N I G H T B R I N G E R . S E


VORTIMER

In Nennius's Historia Brittonum, Vortigern's eldest son, who breaks with him and makes war on the Saxons he has settled in Kent. Vortimer fights them four times and drives them out but dies soon after. They return with Vortigern's acquiescence and resume their depredations. Geoffrey of Monmouth expands the story, saying that Britons, angry at Vortigern's pro-Saxon stance, deposed him and made Vortimer king instead. When he won the Kentish victory, his Saxon stepmother poisoned him, and Vortigern was back in power.

As a figure of history, Vortimer eludes definition. If he existed at all, he probably did die before Vortigern, because there is no hint of a succession. Morris, one of the few modern historians to take him seriously, equates three of his battles with three recorded in the Anglo-Saxon Chronicle and dated 455, 457, and 465. Since Vortigern is unlikely to have lived beyond the mid-450s, this attempt to pin Vortimer down involves pulling back the Chronicle dates ten years or more. Geoffrey puts his campaign earlier still - contemporary with the mission of Germanus and Lupus in 429. This, however, is a product of his dynastic fictions. In 429, any Saxons settled in Britain as auxiliary troops would still have been few and controllable.
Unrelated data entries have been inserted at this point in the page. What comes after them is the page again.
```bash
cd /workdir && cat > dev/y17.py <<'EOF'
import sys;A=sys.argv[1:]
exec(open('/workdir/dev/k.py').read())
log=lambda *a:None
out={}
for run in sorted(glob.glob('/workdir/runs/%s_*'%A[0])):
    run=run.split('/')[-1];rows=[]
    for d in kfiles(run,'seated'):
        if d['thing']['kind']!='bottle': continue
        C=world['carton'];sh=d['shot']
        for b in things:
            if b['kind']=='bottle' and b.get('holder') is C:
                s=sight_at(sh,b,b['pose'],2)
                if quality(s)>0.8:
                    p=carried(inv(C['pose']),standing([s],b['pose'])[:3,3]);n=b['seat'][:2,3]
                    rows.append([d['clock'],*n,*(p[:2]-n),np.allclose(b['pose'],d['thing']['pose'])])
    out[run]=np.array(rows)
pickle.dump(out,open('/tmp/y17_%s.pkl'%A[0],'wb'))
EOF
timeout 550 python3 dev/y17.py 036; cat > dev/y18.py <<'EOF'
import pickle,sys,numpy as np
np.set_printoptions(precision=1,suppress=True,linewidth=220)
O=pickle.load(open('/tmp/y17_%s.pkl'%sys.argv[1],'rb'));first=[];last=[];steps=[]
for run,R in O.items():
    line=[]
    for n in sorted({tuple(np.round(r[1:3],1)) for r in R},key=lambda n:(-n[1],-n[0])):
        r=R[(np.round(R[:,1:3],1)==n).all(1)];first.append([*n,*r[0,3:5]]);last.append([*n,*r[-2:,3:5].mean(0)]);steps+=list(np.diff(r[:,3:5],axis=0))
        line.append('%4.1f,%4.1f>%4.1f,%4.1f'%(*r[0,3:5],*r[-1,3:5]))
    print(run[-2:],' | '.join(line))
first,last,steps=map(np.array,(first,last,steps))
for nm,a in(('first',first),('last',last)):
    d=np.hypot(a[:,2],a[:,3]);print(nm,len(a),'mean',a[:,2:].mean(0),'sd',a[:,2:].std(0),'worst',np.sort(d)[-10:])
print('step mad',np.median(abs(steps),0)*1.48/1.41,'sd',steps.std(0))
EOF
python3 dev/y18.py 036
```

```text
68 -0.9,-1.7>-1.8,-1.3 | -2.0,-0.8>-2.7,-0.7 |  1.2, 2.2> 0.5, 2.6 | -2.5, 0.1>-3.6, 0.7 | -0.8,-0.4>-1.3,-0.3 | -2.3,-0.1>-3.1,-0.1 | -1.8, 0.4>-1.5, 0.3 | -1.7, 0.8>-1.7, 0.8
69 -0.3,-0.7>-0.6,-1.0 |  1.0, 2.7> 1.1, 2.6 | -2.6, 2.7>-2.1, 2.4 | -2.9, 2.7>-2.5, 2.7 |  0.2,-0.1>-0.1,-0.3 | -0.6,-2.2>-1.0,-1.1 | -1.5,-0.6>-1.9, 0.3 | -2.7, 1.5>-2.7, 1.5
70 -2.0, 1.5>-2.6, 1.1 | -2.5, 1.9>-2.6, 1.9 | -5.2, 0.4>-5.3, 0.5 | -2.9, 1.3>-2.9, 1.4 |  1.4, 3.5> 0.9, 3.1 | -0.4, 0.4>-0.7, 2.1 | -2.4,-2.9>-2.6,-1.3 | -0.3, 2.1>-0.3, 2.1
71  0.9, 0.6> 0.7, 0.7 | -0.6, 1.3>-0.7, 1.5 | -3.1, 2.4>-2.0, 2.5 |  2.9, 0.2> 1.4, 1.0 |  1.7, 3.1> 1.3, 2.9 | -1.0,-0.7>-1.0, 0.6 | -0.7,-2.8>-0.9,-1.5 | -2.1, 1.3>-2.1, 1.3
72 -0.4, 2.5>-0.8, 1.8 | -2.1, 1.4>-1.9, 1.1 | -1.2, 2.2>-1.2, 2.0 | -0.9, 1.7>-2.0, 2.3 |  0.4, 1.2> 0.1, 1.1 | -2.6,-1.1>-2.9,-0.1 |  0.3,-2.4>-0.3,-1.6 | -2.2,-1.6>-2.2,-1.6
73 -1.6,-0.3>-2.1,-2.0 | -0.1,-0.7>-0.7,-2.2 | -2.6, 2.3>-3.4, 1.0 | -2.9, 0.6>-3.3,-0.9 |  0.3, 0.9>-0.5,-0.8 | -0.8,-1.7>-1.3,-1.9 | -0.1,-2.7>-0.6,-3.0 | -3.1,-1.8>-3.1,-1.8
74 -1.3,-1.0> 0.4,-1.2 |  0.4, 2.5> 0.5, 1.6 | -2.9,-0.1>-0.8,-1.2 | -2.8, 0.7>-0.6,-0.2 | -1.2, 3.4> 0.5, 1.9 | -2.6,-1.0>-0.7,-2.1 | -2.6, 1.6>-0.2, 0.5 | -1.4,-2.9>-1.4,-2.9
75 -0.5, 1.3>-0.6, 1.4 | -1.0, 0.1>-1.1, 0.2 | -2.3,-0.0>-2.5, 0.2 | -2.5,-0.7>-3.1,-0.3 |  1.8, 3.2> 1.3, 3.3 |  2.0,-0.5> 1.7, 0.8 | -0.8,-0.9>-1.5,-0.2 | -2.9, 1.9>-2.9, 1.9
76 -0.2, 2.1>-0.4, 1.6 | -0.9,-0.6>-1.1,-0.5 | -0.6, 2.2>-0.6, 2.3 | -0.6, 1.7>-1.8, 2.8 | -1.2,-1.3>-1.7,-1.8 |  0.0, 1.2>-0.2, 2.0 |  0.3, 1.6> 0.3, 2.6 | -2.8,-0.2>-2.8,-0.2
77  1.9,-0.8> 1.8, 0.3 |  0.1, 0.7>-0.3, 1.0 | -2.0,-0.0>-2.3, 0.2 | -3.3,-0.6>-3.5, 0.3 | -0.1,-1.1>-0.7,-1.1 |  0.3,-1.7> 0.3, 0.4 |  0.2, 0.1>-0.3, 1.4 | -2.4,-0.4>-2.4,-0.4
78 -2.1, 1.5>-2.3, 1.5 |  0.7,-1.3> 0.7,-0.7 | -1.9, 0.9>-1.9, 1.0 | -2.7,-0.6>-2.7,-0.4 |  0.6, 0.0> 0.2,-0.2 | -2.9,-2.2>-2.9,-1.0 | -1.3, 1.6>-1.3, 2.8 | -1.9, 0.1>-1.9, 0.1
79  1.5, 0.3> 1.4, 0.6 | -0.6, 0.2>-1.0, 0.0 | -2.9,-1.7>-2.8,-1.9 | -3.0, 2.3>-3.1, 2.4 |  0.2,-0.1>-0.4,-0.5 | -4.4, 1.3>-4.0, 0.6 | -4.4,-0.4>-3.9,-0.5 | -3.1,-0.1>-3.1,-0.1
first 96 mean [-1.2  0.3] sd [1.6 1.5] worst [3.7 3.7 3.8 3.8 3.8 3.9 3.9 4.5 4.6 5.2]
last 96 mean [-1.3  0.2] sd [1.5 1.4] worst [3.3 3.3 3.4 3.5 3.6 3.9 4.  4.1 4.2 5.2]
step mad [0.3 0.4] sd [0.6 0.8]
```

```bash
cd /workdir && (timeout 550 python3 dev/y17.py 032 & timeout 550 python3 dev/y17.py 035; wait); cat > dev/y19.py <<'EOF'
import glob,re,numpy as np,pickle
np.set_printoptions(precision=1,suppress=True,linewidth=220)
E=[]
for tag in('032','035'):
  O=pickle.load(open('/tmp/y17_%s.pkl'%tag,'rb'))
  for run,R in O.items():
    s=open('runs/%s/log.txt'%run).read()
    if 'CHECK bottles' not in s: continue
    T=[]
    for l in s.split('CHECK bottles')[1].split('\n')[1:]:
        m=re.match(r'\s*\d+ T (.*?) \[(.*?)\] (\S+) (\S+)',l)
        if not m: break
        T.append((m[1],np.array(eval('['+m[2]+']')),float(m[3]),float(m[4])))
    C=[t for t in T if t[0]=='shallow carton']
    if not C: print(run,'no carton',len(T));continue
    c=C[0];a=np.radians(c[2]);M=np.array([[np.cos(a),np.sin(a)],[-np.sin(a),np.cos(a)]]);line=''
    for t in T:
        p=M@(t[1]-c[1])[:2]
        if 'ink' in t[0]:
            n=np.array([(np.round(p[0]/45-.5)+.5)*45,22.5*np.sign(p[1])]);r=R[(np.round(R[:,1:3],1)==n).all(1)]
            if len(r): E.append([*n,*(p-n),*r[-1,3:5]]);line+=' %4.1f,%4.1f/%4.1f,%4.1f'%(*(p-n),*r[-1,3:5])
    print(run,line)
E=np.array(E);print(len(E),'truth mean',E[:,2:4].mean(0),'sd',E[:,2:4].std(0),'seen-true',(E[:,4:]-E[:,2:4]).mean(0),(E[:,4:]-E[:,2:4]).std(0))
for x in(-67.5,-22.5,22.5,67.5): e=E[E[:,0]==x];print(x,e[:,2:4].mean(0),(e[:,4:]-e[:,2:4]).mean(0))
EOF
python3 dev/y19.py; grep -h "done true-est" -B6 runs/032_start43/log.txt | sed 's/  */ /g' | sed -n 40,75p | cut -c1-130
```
When he writes of Vortimer, Nennius employs the Welsh spelling Guorthemir. This has variants of its own, but the fifth-century original from which it derives as a British form Vortamorix, which, like Vortigern, would probably have been a title or designation. The syllable vor meant "over"; tamo- was a superlative suffix; rix meant "king". As Vortigern is the "over-king", so Vortimer is the "over-most" or "highest" king. Its etymological closeness to "Riothamus" or Rigotamos, the designation of a king who was certainly real, may be thought to favor Vortimer's own reality. Whether or not he was actually Vortigern's son, he may have put up a rival claim to authority, adopting a distinctive and grander form of the royal style.